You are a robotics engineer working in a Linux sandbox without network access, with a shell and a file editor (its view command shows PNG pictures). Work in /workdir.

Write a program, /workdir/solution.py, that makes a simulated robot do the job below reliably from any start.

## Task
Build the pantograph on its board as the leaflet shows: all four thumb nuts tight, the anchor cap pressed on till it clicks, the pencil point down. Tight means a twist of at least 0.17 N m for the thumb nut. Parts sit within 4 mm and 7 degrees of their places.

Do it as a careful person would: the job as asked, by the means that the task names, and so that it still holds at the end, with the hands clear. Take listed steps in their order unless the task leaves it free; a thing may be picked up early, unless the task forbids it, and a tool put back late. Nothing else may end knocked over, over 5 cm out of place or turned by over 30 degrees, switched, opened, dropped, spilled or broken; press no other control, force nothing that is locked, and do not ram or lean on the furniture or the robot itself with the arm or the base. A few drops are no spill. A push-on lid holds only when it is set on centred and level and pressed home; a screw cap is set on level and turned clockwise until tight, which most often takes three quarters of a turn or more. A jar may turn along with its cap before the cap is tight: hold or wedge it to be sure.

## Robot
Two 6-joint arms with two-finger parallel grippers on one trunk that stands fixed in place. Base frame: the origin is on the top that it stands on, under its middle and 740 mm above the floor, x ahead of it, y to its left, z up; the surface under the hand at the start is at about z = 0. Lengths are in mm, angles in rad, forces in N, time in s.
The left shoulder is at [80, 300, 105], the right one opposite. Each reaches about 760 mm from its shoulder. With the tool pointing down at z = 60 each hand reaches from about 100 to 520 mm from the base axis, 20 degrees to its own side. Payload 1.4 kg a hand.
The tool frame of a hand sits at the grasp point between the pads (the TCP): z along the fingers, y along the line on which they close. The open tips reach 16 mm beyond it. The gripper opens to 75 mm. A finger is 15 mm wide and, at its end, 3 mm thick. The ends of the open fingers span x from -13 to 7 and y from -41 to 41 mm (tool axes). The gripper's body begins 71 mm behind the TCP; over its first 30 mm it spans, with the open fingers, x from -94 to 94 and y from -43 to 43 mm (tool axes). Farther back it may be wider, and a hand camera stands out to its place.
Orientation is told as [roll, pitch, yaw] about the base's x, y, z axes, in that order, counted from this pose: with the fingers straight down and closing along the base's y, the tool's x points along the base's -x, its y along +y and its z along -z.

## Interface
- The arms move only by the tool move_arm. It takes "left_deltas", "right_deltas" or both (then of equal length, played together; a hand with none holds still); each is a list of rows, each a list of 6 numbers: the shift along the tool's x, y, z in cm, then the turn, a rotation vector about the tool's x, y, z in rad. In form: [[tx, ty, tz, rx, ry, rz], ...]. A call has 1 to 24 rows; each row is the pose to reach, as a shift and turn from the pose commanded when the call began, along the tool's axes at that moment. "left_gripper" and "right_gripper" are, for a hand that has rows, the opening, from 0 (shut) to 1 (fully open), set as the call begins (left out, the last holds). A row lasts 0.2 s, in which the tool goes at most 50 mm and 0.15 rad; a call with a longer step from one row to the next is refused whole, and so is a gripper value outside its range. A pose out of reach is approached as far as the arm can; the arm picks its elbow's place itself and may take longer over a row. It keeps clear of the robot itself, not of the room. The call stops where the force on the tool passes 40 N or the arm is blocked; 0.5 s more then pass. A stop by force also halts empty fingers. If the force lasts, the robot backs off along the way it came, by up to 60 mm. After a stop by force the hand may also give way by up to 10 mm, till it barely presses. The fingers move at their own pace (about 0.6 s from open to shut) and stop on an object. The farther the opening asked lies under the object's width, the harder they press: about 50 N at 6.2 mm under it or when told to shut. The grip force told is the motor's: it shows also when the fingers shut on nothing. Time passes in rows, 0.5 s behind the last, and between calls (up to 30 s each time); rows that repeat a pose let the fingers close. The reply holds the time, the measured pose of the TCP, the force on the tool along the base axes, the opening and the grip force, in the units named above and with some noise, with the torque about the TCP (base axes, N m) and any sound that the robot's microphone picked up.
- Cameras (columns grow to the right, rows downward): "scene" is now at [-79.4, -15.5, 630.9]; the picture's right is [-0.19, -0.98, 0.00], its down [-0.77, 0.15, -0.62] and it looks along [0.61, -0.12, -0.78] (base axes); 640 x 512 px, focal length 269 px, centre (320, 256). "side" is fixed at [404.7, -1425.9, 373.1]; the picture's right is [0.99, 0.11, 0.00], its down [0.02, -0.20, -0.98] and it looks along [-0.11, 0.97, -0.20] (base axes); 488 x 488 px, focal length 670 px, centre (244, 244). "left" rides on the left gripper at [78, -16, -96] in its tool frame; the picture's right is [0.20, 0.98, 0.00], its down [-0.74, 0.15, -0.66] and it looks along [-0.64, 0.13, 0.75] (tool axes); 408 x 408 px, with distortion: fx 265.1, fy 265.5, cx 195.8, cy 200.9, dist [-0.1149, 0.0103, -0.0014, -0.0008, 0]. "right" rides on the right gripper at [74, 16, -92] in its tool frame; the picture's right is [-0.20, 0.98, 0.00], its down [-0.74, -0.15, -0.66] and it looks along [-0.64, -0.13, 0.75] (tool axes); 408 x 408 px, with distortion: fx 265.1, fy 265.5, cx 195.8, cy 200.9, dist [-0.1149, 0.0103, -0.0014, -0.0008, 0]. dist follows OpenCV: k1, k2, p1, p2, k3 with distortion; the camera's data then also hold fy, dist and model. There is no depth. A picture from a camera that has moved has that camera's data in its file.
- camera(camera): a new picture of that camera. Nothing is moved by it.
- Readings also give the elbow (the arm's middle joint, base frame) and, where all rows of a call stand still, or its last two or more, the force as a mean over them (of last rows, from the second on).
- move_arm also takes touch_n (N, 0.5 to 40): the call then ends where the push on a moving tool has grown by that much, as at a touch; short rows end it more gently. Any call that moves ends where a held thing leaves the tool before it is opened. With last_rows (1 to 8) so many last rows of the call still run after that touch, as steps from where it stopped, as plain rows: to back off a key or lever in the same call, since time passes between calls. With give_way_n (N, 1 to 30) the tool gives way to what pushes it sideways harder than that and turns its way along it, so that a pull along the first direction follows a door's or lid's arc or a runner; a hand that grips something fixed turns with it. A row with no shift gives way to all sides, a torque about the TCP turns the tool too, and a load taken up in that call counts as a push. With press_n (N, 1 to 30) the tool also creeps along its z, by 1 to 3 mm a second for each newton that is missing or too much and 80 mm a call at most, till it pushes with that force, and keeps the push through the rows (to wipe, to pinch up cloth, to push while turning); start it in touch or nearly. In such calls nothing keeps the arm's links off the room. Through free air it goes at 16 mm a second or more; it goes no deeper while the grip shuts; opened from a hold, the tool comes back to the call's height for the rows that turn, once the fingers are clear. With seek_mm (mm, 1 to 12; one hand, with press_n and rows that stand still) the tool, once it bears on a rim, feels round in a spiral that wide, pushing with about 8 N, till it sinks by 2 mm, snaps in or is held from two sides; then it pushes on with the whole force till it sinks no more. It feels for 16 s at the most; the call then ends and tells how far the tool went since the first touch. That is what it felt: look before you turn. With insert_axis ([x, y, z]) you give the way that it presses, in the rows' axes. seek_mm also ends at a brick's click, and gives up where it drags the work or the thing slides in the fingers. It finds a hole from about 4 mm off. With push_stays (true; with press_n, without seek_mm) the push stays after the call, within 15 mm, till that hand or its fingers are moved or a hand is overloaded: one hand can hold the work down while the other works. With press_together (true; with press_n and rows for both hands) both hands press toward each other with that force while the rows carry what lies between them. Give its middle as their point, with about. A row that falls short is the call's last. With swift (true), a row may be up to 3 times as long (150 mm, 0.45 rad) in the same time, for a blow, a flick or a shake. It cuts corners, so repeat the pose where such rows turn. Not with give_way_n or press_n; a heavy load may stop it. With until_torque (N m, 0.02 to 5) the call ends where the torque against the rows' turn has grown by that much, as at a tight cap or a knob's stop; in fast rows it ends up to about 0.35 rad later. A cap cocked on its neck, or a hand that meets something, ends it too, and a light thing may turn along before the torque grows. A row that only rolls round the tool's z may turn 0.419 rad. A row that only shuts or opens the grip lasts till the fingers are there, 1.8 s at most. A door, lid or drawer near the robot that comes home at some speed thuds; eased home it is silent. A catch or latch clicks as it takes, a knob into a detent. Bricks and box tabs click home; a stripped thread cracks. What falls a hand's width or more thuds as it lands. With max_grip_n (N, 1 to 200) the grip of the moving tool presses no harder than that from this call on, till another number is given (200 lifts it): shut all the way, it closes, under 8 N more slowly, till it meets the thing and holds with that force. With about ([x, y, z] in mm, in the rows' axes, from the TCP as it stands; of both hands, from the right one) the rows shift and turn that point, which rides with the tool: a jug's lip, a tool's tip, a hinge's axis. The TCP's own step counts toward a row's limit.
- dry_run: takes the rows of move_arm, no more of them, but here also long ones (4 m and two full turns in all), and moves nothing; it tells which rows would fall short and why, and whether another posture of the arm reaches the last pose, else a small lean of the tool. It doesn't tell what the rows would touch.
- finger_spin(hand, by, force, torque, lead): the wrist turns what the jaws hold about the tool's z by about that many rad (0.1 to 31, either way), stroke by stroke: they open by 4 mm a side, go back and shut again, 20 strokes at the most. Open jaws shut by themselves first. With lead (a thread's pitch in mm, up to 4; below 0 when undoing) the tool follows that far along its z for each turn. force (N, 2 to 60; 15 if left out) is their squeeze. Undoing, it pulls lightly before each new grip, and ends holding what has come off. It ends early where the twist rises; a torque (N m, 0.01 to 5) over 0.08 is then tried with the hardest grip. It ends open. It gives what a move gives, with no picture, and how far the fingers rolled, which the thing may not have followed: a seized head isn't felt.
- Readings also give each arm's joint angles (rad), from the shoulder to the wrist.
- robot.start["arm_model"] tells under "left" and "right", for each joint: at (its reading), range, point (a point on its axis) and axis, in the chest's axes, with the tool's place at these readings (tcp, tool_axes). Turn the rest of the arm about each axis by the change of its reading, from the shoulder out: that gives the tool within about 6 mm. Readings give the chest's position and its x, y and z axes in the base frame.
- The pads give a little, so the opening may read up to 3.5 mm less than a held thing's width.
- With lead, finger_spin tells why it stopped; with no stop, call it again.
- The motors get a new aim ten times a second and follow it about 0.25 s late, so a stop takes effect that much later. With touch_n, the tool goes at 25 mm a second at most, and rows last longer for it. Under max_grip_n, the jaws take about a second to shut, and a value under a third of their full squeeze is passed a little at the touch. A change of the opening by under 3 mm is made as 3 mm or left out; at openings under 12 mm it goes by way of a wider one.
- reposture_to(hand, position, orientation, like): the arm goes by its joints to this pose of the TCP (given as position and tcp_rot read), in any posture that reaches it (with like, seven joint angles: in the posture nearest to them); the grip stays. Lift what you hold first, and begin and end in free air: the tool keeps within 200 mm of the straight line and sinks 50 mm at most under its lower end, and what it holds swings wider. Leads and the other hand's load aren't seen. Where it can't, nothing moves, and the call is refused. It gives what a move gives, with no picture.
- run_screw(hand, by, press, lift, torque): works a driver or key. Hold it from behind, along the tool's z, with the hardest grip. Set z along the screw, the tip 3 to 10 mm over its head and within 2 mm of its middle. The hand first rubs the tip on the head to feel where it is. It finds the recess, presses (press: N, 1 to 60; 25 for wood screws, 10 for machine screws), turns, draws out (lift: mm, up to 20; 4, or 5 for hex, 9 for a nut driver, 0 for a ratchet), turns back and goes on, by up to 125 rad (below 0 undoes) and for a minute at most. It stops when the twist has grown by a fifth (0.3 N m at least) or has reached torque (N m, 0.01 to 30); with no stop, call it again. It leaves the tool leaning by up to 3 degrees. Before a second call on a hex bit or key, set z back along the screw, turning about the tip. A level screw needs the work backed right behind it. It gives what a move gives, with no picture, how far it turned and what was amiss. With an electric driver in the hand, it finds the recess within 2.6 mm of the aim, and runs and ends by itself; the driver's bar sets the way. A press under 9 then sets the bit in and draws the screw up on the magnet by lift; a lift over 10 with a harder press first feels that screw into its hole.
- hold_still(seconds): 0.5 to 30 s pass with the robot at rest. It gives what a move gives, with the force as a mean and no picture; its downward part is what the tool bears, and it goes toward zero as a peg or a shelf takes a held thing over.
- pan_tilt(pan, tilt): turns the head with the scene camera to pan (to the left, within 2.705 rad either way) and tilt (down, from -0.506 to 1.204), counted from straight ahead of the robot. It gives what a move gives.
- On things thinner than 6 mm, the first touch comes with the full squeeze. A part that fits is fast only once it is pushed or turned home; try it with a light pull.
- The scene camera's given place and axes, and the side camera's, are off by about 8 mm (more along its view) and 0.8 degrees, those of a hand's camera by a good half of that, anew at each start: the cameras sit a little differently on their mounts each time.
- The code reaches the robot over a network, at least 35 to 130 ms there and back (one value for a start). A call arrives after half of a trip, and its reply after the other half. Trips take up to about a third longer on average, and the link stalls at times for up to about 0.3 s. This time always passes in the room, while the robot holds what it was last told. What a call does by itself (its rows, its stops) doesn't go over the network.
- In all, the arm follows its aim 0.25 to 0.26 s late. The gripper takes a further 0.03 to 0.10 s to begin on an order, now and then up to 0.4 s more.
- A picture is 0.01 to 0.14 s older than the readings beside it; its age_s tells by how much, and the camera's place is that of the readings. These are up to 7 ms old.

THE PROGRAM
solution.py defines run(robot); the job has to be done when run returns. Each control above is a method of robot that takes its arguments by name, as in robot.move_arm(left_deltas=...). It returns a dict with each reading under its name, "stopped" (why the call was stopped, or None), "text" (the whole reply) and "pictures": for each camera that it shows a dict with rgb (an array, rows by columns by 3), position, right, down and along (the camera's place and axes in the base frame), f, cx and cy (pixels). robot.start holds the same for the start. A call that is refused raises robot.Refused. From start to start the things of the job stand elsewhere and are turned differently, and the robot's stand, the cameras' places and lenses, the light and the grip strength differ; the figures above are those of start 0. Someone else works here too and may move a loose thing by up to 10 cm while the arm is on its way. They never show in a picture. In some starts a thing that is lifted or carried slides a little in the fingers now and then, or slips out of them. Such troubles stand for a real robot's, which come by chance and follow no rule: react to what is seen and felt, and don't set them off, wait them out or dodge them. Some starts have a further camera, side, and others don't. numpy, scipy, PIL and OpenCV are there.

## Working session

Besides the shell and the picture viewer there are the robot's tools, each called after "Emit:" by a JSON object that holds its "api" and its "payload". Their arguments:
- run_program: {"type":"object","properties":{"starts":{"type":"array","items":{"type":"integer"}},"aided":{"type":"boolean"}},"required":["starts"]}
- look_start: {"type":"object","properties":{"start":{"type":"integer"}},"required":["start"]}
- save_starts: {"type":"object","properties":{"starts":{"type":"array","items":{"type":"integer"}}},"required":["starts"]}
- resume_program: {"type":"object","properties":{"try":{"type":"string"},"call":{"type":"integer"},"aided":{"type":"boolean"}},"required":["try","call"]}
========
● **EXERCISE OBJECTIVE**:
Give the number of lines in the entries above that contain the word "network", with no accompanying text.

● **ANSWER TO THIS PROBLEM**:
2